Il faut également parler franchement de la masse salariale. Recruter 3 000 agents est un choix politique assumé. Mais dans un contexte budgétaire exigeant, ce choix doit être accompagné d’un chiffrage pluriannuel transparent et d’indicateurs de performance précis. Quel sera le coût réel sur les prochaines années. Quels gains mesurables en délais, en qualité de service, en mobilisation des recettes ou en efficacité du contrôle sont attendus. Recruter sans lier l’effectif à la performance reviendrait à affaiblir la logique même du budget-programme. Le plus grand danger n’est ni budgétaire ni technique. Il est symbolique. En Mauritanie, le concours public est un rite républicain. S’il est perçu comme biaisé, même à tort, il nourrit un sentiment d’exclusion qui dépasse la question des postes. Il devient un marqueur social. La cacophonie informationnelle, les chiffres non confirmés, les spéculations sectorielles et les interprétations partisanes peuvent rapidement fragiliser l’opération.

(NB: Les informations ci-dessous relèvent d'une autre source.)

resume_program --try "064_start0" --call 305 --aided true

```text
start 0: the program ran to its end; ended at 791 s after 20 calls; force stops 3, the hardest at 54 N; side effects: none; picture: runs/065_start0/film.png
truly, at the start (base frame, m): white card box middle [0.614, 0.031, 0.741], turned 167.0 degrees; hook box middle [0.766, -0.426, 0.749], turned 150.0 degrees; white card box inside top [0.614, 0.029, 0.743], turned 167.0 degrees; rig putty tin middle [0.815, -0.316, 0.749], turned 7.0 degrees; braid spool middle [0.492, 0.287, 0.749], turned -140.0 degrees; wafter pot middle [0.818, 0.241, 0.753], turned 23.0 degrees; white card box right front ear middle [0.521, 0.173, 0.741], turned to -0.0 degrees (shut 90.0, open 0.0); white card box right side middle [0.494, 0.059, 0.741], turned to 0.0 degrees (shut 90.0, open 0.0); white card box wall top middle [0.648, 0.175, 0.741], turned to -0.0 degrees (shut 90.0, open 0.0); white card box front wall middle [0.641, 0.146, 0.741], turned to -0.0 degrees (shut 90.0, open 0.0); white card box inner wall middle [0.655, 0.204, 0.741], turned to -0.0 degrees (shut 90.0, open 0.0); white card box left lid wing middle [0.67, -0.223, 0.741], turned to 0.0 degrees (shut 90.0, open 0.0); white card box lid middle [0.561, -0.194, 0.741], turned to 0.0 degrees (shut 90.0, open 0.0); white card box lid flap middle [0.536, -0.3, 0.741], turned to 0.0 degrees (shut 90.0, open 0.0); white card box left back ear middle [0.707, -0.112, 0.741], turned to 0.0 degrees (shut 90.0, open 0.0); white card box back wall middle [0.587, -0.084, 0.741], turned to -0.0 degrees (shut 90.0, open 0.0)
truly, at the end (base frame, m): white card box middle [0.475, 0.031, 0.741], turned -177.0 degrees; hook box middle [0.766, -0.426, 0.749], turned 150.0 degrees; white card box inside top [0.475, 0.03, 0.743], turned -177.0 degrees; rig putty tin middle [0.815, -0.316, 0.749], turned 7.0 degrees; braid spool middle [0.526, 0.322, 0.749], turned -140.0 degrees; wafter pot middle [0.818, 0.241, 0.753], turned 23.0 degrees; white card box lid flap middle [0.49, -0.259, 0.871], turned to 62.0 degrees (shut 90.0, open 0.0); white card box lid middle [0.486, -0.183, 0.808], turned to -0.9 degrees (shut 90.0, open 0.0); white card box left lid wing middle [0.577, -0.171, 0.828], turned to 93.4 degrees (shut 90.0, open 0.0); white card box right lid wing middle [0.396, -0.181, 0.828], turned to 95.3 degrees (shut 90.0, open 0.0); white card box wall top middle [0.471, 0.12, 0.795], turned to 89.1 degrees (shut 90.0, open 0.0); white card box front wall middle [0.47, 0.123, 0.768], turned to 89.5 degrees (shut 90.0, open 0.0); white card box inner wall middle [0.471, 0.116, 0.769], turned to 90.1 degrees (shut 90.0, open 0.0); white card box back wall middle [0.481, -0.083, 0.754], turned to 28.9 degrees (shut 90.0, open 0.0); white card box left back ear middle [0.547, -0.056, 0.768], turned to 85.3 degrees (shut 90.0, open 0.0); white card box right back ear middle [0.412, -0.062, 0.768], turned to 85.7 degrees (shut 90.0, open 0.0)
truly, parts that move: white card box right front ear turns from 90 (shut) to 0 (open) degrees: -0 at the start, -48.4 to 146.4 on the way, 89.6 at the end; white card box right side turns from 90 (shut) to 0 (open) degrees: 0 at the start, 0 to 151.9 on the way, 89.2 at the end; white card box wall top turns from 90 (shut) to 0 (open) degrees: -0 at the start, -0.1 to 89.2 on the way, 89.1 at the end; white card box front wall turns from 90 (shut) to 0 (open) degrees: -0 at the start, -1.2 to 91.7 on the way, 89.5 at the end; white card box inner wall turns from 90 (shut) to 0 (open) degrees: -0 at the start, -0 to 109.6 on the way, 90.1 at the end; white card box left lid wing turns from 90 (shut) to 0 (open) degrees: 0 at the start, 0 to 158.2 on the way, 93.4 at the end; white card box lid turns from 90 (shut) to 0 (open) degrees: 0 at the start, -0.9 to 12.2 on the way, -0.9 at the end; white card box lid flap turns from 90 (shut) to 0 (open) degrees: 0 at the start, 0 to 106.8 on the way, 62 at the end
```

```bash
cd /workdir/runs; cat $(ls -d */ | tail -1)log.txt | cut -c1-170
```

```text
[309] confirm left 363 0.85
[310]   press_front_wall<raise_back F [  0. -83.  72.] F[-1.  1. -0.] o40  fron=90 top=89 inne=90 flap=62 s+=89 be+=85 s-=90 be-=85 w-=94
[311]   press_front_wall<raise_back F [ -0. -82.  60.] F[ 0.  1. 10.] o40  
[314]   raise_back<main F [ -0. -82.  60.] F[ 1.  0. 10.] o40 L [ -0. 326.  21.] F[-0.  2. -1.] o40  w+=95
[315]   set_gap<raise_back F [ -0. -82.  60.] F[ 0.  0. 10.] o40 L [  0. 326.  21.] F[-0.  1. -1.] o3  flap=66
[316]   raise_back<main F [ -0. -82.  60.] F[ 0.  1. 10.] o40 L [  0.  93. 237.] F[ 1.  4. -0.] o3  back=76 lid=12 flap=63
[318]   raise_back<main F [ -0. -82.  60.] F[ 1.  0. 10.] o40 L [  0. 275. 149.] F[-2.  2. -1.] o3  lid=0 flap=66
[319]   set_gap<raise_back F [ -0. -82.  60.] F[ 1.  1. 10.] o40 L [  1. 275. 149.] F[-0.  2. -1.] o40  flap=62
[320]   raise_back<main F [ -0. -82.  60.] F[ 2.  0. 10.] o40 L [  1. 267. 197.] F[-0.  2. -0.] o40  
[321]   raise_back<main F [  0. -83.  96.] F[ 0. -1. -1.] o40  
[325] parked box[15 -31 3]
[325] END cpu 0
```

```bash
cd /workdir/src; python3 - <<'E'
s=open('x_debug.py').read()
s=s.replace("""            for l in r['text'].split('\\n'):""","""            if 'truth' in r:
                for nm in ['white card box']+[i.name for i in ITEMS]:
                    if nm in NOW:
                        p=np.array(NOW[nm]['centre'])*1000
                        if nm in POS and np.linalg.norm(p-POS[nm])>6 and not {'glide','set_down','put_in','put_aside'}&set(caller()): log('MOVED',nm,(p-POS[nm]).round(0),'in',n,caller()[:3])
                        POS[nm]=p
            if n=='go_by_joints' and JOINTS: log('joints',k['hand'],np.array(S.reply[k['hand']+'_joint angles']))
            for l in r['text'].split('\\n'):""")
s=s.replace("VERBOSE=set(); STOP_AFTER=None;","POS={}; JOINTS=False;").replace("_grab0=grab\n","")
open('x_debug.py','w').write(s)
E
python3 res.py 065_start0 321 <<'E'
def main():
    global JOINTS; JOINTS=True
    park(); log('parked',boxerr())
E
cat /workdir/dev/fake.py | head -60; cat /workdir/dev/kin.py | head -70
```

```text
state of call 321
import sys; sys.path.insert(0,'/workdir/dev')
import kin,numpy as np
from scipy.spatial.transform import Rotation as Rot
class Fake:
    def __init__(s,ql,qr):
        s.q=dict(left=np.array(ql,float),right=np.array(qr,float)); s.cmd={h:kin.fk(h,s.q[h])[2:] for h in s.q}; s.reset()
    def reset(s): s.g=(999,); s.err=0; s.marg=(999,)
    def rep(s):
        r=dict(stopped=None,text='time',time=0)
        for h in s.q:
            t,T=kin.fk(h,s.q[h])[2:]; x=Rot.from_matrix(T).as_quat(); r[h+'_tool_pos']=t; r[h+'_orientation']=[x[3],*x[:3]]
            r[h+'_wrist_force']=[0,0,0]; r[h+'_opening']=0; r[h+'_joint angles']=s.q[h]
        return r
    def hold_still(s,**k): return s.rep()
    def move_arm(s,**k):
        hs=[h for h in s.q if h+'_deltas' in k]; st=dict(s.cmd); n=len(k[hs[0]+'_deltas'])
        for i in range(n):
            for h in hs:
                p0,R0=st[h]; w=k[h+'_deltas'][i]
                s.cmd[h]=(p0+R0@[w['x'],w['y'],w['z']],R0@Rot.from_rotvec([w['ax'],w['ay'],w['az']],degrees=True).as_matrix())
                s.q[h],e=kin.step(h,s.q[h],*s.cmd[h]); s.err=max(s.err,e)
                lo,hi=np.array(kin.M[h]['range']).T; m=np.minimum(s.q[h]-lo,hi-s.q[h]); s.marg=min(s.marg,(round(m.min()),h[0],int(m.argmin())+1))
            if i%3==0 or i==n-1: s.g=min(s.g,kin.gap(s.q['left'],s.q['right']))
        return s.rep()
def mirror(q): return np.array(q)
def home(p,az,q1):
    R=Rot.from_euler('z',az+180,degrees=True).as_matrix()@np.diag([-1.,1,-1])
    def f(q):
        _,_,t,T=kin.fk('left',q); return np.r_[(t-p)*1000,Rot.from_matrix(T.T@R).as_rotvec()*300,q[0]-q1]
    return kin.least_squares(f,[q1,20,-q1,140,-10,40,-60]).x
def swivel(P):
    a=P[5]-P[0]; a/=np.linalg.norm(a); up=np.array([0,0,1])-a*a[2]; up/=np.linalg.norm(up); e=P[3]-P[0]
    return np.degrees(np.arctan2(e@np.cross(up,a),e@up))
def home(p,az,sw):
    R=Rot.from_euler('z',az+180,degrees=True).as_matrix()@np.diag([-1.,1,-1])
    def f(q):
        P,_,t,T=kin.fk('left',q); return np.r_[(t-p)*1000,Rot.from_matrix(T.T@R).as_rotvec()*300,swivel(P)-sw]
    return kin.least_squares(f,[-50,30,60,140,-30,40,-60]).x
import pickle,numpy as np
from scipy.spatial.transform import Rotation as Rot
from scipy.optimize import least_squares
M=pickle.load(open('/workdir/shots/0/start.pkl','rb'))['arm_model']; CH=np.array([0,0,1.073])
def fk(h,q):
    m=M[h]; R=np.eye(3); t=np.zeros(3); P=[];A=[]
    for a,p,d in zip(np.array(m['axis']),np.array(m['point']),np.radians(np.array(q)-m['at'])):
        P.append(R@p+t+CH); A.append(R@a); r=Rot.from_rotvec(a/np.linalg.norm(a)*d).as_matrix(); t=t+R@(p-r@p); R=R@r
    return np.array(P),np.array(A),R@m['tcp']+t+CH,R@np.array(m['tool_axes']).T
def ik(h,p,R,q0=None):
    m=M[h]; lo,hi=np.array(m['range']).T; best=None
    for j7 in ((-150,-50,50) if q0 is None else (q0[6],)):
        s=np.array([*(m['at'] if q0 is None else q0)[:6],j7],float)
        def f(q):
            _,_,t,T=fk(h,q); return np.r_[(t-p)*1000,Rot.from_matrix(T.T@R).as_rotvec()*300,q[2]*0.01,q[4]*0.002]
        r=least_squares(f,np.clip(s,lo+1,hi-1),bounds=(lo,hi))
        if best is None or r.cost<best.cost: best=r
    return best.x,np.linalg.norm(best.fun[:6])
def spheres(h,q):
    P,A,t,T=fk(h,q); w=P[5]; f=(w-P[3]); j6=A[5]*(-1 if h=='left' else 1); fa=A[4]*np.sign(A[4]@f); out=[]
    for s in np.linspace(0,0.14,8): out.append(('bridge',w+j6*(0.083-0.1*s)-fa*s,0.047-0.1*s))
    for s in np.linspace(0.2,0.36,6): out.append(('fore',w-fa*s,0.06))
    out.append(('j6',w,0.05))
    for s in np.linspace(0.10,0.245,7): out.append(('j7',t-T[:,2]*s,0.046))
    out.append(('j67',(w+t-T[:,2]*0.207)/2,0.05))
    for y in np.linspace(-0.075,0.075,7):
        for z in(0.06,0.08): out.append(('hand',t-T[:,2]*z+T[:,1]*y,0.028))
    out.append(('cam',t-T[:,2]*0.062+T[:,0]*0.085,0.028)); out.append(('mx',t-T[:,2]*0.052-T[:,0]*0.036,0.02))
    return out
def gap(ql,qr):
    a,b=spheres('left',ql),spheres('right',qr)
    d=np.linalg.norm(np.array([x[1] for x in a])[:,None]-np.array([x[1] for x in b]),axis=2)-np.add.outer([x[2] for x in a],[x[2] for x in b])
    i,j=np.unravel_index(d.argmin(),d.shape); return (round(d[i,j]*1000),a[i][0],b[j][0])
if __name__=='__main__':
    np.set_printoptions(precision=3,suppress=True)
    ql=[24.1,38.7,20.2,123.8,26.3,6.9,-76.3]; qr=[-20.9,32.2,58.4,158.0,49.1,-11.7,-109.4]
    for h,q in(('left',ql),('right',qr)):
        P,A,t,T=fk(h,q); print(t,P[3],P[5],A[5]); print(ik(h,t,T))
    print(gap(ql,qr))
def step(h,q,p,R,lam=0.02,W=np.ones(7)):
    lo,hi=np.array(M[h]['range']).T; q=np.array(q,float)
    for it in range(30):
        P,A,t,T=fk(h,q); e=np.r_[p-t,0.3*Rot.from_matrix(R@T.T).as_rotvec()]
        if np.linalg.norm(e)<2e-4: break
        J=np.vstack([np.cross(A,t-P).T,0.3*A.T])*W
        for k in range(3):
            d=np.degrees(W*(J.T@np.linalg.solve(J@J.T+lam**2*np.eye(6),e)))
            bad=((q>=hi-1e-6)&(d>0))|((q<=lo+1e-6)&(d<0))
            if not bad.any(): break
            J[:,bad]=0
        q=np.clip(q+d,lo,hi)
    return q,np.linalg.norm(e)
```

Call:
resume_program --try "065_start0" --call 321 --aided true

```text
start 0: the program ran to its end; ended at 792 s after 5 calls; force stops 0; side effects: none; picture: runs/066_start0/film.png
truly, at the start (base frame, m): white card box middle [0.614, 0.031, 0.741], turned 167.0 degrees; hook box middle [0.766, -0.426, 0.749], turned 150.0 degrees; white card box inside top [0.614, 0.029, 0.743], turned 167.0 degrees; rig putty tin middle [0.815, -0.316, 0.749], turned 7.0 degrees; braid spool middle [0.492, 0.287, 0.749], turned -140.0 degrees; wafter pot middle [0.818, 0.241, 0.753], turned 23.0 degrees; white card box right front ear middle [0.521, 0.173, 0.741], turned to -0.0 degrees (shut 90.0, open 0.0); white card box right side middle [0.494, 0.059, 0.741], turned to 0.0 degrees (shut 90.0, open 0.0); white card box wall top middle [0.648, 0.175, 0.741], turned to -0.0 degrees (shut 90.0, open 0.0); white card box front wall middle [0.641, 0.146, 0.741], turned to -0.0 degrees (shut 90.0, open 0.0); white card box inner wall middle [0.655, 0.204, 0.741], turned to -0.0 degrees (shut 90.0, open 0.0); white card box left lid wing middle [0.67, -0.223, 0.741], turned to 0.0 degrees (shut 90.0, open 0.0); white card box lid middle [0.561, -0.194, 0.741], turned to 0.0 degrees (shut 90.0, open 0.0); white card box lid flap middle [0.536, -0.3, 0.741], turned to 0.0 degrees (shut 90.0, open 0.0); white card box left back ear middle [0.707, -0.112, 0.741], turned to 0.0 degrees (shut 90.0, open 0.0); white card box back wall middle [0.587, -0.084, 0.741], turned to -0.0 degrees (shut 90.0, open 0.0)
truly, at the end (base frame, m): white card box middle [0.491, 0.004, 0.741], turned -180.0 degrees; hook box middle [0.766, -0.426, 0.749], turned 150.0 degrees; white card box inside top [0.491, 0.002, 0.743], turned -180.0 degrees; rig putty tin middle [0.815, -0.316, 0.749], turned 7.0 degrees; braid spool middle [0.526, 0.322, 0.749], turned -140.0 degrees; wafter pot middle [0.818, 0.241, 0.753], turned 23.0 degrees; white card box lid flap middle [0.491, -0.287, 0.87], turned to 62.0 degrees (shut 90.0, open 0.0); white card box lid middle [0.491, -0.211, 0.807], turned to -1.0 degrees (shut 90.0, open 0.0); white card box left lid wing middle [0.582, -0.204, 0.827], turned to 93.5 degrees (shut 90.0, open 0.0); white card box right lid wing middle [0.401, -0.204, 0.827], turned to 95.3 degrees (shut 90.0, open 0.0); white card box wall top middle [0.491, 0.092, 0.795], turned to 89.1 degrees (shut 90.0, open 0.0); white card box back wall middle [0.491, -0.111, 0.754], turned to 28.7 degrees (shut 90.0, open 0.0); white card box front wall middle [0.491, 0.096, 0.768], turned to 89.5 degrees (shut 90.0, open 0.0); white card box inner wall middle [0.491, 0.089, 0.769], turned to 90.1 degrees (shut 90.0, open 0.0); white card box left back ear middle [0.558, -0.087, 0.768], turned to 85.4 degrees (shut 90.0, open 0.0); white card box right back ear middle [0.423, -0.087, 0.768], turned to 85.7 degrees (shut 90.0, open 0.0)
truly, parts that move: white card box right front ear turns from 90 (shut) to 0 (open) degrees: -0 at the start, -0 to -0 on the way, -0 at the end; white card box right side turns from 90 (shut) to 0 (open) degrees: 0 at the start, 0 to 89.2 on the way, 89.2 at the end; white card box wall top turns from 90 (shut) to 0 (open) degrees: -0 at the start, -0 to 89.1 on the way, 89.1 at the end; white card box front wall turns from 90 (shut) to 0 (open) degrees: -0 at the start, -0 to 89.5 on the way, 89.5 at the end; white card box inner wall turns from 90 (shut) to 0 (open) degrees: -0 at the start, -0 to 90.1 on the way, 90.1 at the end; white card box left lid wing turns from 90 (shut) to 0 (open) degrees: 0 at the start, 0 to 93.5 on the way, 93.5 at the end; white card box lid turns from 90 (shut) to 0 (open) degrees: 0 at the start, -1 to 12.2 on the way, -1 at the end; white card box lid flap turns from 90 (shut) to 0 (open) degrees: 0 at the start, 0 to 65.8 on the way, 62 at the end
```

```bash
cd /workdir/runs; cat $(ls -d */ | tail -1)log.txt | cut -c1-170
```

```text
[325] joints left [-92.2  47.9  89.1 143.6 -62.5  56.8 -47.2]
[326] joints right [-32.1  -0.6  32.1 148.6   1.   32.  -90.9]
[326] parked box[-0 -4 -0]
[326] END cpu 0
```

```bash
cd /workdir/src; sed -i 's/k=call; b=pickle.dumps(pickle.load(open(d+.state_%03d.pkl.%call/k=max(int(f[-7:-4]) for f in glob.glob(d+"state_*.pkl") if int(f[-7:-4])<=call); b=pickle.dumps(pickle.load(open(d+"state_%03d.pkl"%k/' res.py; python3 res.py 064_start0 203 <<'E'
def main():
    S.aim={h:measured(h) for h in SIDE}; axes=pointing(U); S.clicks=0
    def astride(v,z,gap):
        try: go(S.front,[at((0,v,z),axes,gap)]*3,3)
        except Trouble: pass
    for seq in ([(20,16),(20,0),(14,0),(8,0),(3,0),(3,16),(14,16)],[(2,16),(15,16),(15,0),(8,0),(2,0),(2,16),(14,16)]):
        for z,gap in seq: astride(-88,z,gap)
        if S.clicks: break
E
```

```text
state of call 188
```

L’État ne peut pas laisser le récit se construire sans lui. Il doit publier un document officiel consolidé détaillant le calendrier,les critères, les mécanismes d’anonymisation, les modalités de recours et la gestion des incidents techniques. Il doit mettre en place un tableau de bord public régulier, annoncer un audit indépendant du dispositif numérique, prévoir une procédure de secours connue à l’avance. Il doit former les candidats, former les encadrants, expliquer et répéter. Anticiper le doute plutôt que le subir.
Recruter, oui. Digitaliser, oui. Réformer, oui. Mais préparer, former, reconnaître la sociologie administrative et sécuriser la confiance publique surtout. La modernisation administrative n’échoue pas par manque d’innovation. Elle échoue lorsqu’elle ignore les réalités humaines sur lesquelles elle prétend s’imposer. La réussite de ce recrutement ne dépendra pas des tablettes ni des algorithmes. Il dépendra de la capacité de l’État à anticiper les tensions, à reconnaître les frustrations internes et à transformer une réforme technique en progrès institutionnel partagé.